Scientists discover Cthulhu sea cucumber that terrorised oceans 430 million years ago

James Marshall
April 10, 2019

This is a reconstruction of Sollasina cthulhu.

Cthulhu is calling from the ancient depths - and this time, researchers are only too happy to speak its name.

The "exceptionally preserved" remains, which were dug up by British palaeontologists, enabled experts from the United Kingdom and U.S. to create an accurate 3D computer reconstruction of the ancient monstrosity.

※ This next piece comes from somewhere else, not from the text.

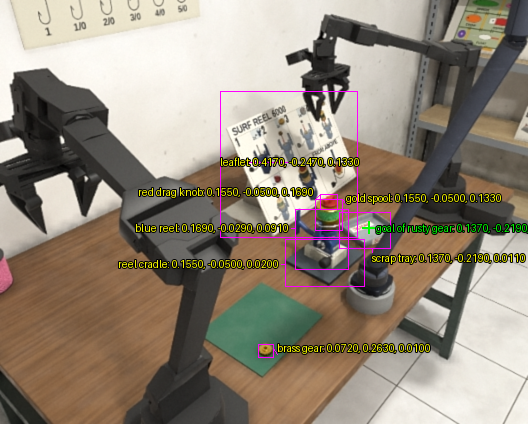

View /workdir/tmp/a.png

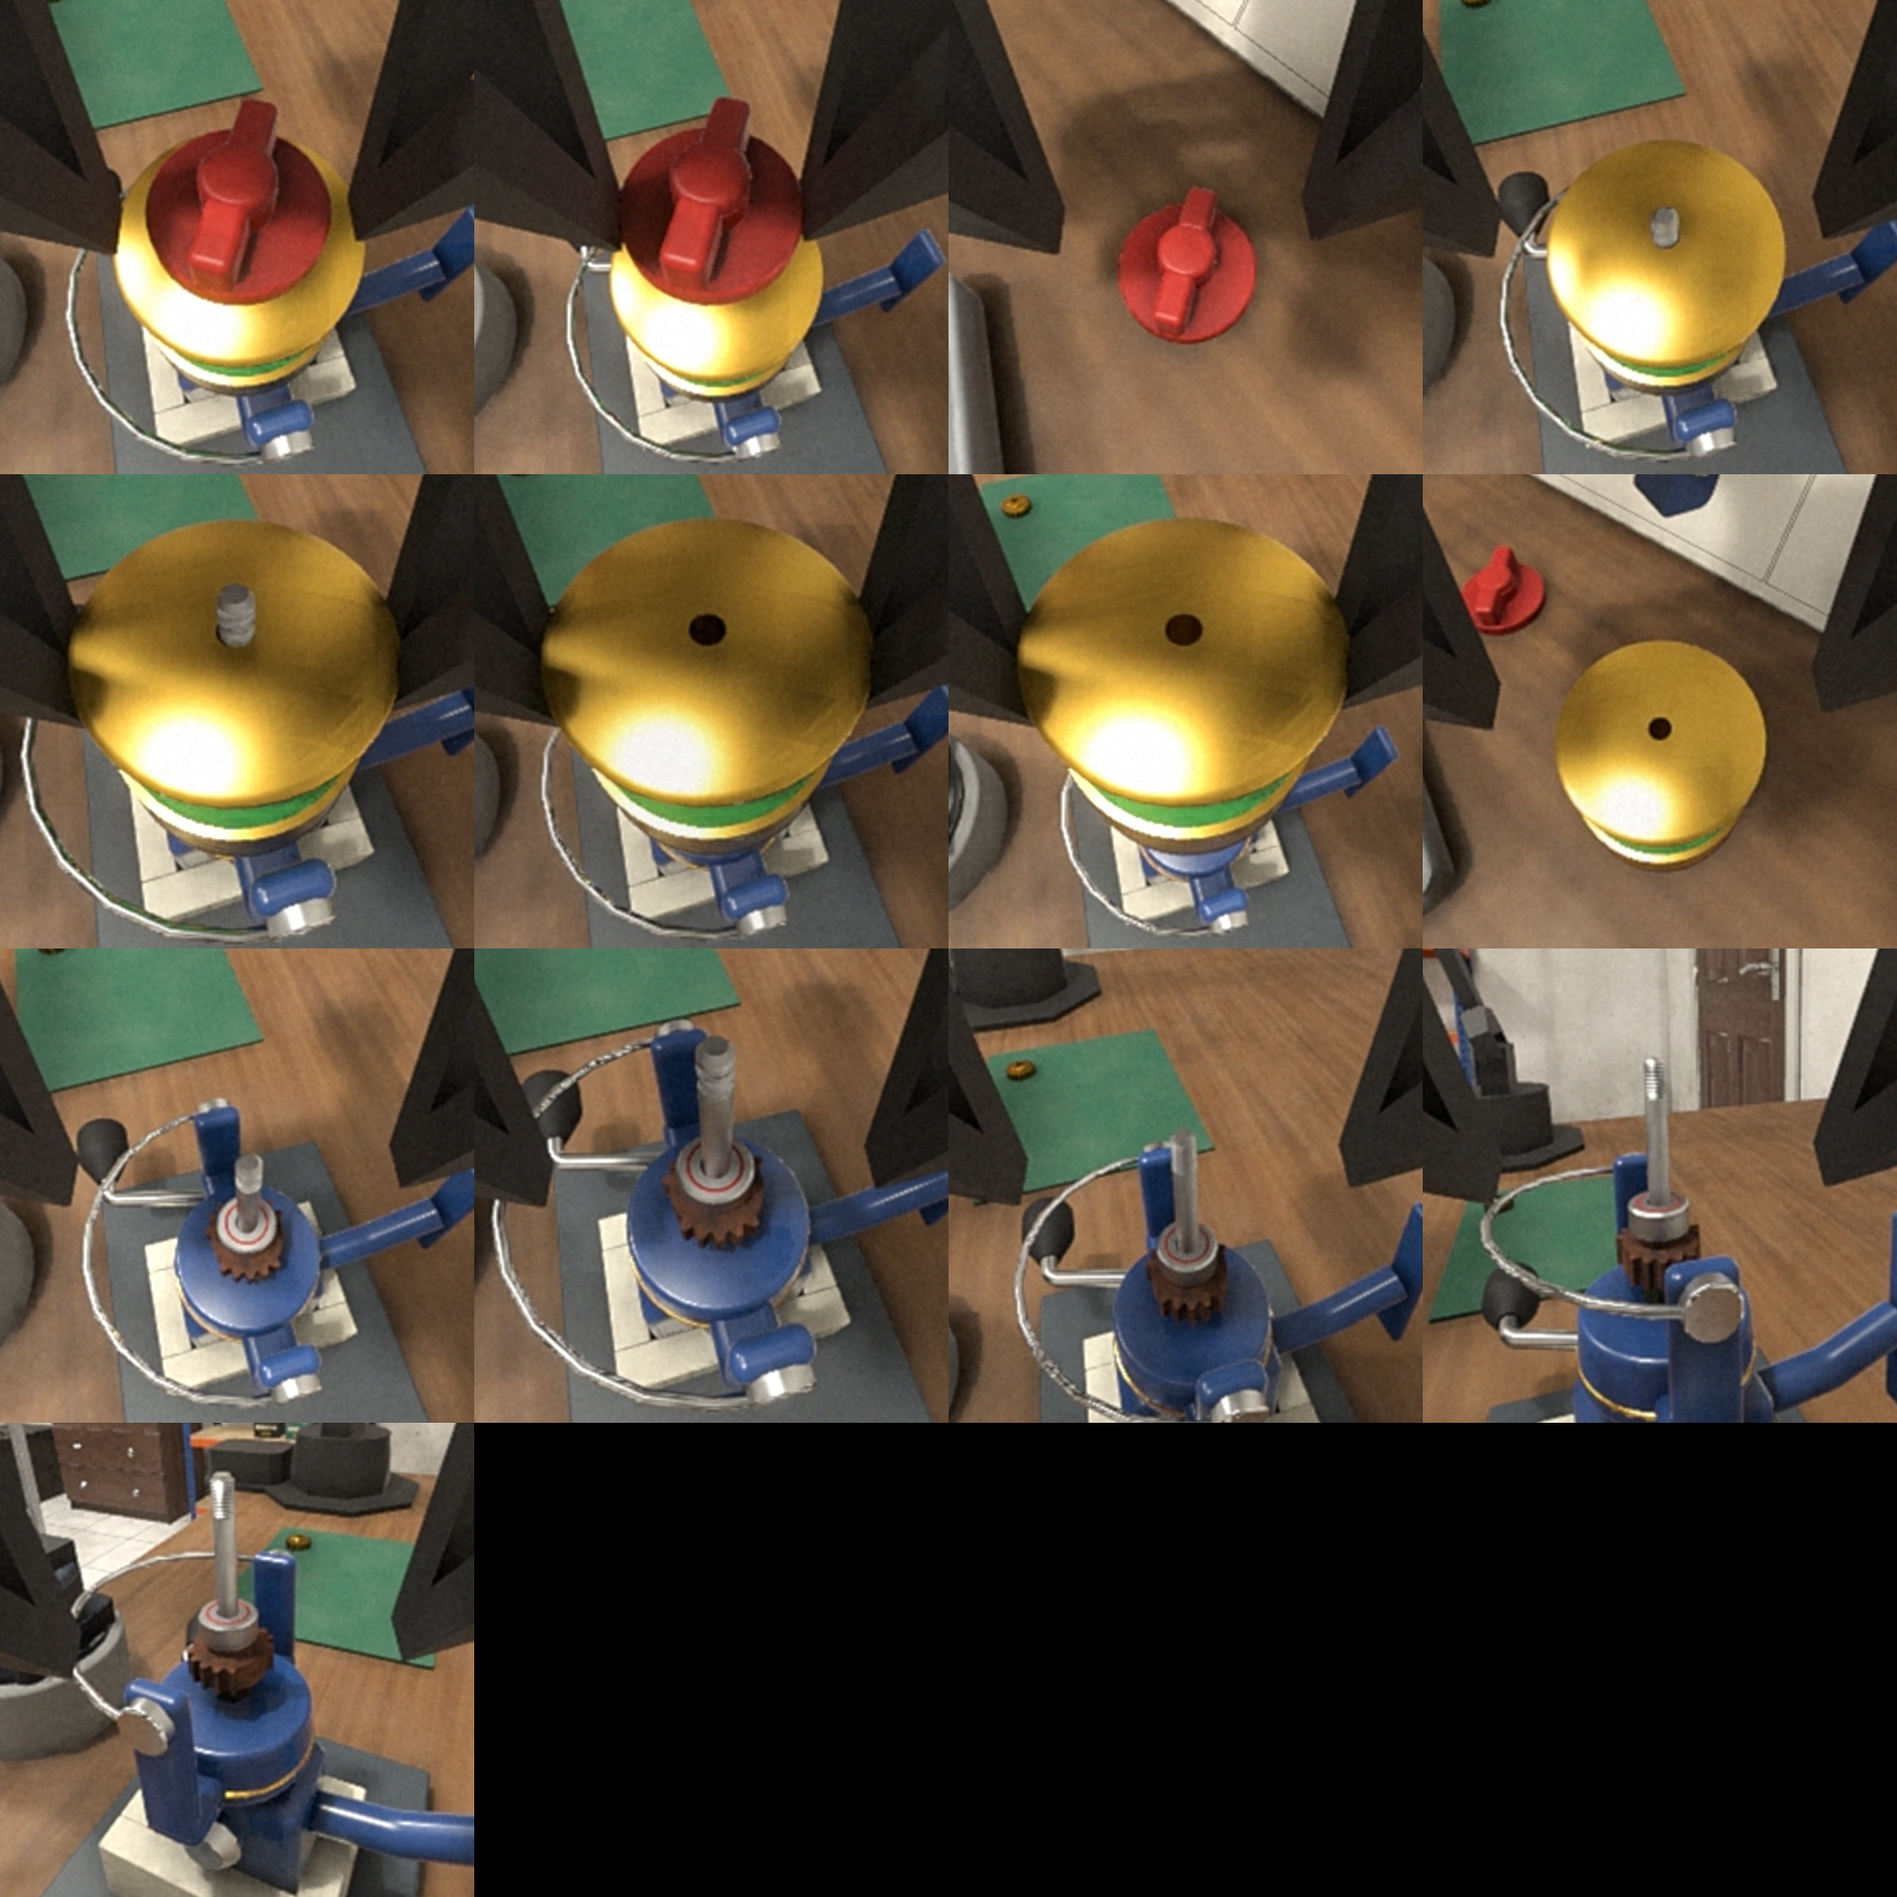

The weird creature has been named "Sollasina Cthulhu" by excited boffins who claim its flailing tentacles resemble horror writer H.P. Lovecraft's most infamous beast. The creature was small, about the size of a large spider. It represents one of many important finds recovered from the Herefordshire fossil site in the United Kingdom, which is famous for preserving both the soft as well as the hard parts of fossils. "This new species belongs to an extinct group called the ophiocistioids. With the aid of high-resolution physical-optical tomography, we describe the species in 3D, revealing internal elements of the water vascular system that were previously unknown in this group and, indeed, in almost all fossil echinoderms". The results showed that Sollasina and its relatives are most closely related to sea cucumbers, rather than sea urchins, shedding new light on the evolutionary history of the group. "This involved painstakingly grinding away the fossil, a few hundredths of a millimeter as a time, taking photographs of each exposed surface with a digital camera. This allowed us to build up a dataset of hundreds of "slices" through the fossil, which were then digitally reconstructed as a "virtual fossil" on a computer".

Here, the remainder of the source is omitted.